The endemic of violence against women seems comparable to a purge that we have become desensitized to. A 2015 study done in an American liberal arts college asked male students if they would force a woman to have sex with them if they knew there wouldn’t be any consequences; over one third said yes. If your chances with getting away with sexual violence is 97.2%, where does that leave survivors? Most people, like Gisele, are often raped by people they know —”nice” men whose public personas mask private violence – they just don’t have the videos to prove it. Regardless, in the justice system, the unfortunate consequence of  womanhood seems to be enough to lessen the gravity of any sentance, societal desensitization numbing us to even the most horrific acts. 
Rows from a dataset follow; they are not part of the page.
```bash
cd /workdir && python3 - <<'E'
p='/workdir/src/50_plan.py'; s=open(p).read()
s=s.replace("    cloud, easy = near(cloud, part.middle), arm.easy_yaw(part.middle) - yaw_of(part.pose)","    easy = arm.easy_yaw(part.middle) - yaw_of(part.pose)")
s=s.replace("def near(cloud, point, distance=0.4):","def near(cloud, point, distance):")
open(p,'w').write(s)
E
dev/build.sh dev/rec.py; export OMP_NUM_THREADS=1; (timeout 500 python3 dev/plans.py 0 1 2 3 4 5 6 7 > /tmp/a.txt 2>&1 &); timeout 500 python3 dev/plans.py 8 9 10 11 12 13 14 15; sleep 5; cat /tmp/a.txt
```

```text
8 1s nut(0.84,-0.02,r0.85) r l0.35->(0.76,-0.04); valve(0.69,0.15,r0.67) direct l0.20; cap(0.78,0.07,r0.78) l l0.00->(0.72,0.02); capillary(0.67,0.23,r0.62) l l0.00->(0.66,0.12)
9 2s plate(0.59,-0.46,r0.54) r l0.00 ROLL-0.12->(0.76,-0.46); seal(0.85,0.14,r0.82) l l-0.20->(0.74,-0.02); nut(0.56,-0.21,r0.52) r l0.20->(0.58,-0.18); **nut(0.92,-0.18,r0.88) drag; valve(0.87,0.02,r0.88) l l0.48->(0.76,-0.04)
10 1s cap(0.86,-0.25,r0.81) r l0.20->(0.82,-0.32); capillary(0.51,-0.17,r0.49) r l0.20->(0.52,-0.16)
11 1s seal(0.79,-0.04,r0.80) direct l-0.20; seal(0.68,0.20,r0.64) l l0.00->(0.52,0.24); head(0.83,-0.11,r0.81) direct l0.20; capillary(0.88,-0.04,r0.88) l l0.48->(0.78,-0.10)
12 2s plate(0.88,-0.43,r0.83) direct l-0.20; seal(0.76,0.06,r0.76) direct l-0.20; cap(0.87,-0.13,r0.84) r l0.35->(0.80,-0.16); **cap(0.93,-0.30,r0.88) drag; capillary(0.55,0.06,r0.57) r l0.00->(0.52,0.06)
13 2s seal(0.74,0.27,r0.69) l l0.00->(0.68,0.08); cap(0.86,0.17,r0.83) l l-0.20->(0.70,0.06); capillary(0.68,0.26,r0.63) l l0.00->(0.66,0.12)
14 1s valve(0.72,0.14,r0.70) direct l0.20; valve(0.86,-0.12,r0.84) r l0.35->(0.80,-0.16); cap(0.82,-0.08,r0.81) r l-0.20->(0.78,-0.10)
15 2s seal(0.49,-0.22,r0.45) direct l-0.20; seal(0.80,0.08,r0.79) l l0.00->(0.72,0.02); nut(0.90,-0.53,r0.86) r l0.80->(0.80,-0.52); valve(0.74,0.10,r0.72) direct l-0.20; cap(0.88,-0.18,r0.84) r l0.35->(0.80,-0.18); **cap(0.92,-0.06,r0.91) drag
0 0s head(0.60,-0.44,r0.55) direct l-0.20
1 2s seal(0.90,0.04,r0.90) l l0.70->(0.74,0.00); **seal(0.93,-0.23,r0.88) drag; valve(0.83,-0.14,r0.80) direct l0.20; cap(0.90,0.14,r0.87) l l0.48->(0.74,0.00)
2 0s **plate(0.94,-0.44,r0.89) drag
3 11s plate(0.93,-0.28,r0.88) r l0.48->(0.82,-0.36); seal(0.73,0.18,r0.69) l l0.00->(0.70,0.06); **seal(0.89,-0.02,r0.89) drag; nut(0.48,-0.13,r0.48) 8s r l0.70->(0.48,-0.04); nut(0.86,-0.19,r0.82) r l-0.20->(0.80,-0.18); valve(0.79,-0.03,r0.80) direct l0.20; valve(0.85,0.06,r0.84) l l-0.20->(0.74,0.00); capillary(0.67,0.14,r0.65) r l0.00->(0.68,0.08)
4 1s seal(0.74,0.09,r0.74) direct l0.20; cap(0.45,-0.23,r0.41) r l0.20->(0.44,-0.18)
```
If society is to address the epidemic of sexual violence, it must dismantle the structures that enable it. We must ask ourselves what impact Gisele will have. Will more survivors choose to make their cases public and be believed? Will people who’ve gone through this trauma realize that they too, are survivors of drug-facilitated sexual assault and abuse, and will doctors offer tests and diagnoses they otherwise would not have? Will society realize the patriarchy’s role as a facilitator of sexual violence and seek to transform culture and themselves–even if it means leaving masculinity behind? Will men use their privilege to continue to ignore the constant state of danger that women must exist in, or leverage it to create change? And if not, will we at least create safe and support ways for women to leave abusive relationships and file reports without fighting tooth and nail for a tiny sliver of justice? Will we invest in specialist support systems, public housing, childcare provision, education, and rehabilitation systems for those who are perpetrators? Or will we continue to rely on under-funded justice systems to unsuccessfully prosecute bad men out of existence? 

Until we confront the uncomfortable truth that rapists are not monsters but ordinary men, that the line between “good guys” and “bad guys” is dangerously thin, we will continue to fail survivors like Gisele and countless others. Justice begins not in the courtroom, but in the cultural reckoning with what it means to be a man.

Using Gisele Pelicot's story of years of horrific abuse orchestrated by her husband, Hana emphasises how ordinary men can perpetrate sexual violence, highlighting the urgent need for societal change to address the roots of misogyny and patriarchy.